Nevertheless, it has been stressed that the symbiosis between the core and the periphery operated much as it had done before. The periphery was able to enjoy stable export-led growth via a cheap currency, the corollary of which was the accumulation of low yielding reserves issued and denominated in the currency of the core. The core, for its part, achieved cheap financing for a mounting external deficit and was able to extend the period during which it could live beyond its means.
Such was this mutually satisfactory outcome that it was believed this
state of affairs could prevail for an extended period, perhaps even
indefinitely.
Questionable History
In reality, the historical similarities between the two periods and systems have frequently been exaggerated, and some of the significant differences all too easily glossed over. For example:
Asian Practicalities
It is also true that, rather than an exercise in rose-tinted nostalgia
for the swinging sixties, Asia’s predilection for export-led growth in the
current millennium had rather more practical origins. In short, it grew out
of the Asian financial crisis of the late 1990s. At that time, a number of
countries with external deficits and limited foreign reserves found
themselves at the mercy of sudden shifts in risk appetite and financial
flows, and were rapidly forced into gut-wrenching fiscal and monetary
adjustments to re-establish confidence in their currencies. Reserves also
had to be rebuilt from scratch and what began as an understandable effort to
restore a semblance of international credibility subsequently rather
developed a life of its own.
But whatever the shortcomings of the historical analysis, the fact is
that much of the emerging world has been quite happy over recent years
artificially to depress their exchange rates to sustain export growth,
improve their current account positions and recycle much of the money earned
back into the US via reserve accumulation and the purchase of dollar fixed
income securities. The latest IMF Economic Outlook estimates the external
surplus of the Asian NIEs in 2007 at 5.4% of GDP, that of the ASEAN 4 at
4.7%, China’s at 11.7%, the Middle East’s at 16.7% and Latin America’s at
0.8%.
Counting the Costs
However, there are now growing signs that the Bretton Woods II system is
breaking down as the economic costs associated with it increasingly outweigh
the benefits of stable export-led growth.
Bretton Woods II has generated a perverse constellation of capital flows
and a misallocation of resources in both the US and those countries whose
currencies are linked to the dollar. Capital, rather than flowing from the
relatively mature and low return core to an opportunity rich periphery, as
economic theory and common sense would suggest (no jokes please), has been
moving in the opposite direction. Meanwhile, in the US, domestic spending,
and in particular consumption, is being subsidised at the expense of
exporters and those competing with importers, while there is less incentive
for the US to adjust its policy-mix in an optimum manner. Interest rates are
depressed and lower borrowing costs encourage the government to spend more.

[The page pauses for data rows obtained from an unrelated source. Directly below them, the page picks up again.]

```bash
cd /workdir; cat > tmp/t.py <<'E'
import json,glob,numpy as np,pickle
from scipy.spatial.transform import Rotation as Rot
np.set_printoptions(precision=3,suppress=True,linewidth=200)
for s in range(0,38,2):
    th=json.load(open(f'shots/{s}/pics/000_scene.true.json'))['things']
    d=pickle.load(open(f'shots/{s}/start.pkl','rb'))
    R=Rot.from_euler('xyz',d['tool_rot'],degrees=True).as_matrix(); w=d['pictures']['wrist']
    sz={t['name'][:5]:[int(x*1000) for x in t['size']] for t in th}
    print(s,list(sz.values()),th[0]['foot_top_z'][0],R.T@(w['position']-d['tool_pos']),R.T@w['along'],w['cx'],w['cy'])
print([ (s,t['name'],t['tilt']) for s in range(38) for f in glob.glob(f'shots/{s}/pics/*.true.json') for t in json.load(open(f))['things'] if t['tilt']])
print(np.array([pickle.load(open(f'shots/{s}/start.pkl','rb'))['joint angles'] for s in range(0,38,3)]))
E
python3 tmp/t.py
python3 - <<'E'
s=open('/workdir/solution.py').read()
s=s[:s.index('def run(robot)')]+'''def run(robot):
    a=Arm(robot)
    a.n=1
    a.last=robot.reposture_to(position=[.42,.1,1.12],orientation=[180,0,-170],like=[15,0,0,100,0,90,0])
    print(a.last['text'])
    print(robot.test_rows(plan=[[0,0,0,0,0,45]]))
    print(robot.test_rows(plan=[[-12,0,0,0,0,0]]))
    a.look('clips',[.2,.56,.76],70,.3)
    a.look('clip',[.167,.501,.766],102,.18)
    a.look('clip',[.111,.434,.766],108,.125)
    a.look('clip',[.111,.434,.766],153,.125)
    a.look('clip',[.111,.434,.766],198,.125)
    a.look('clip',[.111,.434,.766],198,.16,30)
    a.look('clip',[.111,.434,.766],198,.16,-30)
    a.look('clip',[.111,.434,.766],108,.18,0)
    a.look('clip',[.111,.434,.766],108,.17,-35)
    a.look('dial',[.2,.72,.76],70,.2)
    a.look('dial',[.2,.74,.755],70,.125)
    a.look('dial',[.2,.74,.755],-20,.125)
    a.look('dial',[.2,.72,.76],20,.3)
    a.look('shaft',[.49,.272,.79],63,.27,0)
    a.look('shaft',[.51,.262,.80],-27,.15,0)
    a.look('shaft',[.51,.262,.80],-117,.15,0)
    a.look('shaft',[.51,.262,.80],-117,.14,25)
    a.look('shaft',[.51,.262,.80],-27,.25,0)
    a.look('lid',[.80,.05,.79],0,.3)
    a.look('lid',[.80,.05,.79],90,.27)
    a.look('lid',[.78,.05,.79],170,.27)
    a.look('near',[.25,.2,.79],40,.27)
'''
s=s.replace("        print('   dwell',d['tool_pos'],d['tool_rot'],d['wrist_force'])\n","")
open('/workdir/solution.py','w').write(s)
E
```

Outside the US, the subsidisation of exporters and import substitutes
reduces current incomes. Such distortions are bound to encourage a political
backlash from affected interest groups, of which US protectionism – which,
it should be noted, also often enjoys a new lease of life in election years
- is perhaps the most obvious manifestation.
Part and parcel of this process is that those countries adhering to the
Bretton Woods II model adopt a cost of capital determined by US monetary
policy rather than by their own domestic conditions. With the Fed latterly
in easing mode, this has meant that monetary conditions in the periphery
have loosened and that they could well get looser still, should, as seems
likely, the US central bank deems it necessary to provide further support to
a traumatised financial sector and domestic activity in general. In most of
these economies, an independent monetary regime would have seen the domestic
authorities tightening over recent months rather than loosening and, not
surprisingly, we have seen a growing reluctance on the part of some, not
least the Saudi Arabian Monetary Authority, to march in lockstep with Dr.
Bernanke and his colleagues.
Reserve accumulation has gone well beyond the prudent. China now has more
than $1.4tr in fx reserves and, as the table below illustrates, seven of the
top ten holders of fx reserves are in Asia, with Russia and Brazil also on
the list. Not just in these economies, but in a broader range of emerging
market economies, reserves run far in excess of six months of imports and
20% of GDP, which in any context would represent extremely conservative
insurance policies against an interruption of international capital flows.
In the meantime, the return on these assets, which are typically short term
and low risk in nature, is well below the average rate of return available
on domestic assets. Former US Treasury Secretary Larry Summers estimated
more than a year ago that the opportunity cost of the excessive wealth tied
up in reserves was some 2% of those economies’ GDP, or the equivalent of
global foreign aid or the next round of gains from global trade
liberalisation! And, of course, there is also the threat of major capital
losses on these assets should the dollar continue to decline.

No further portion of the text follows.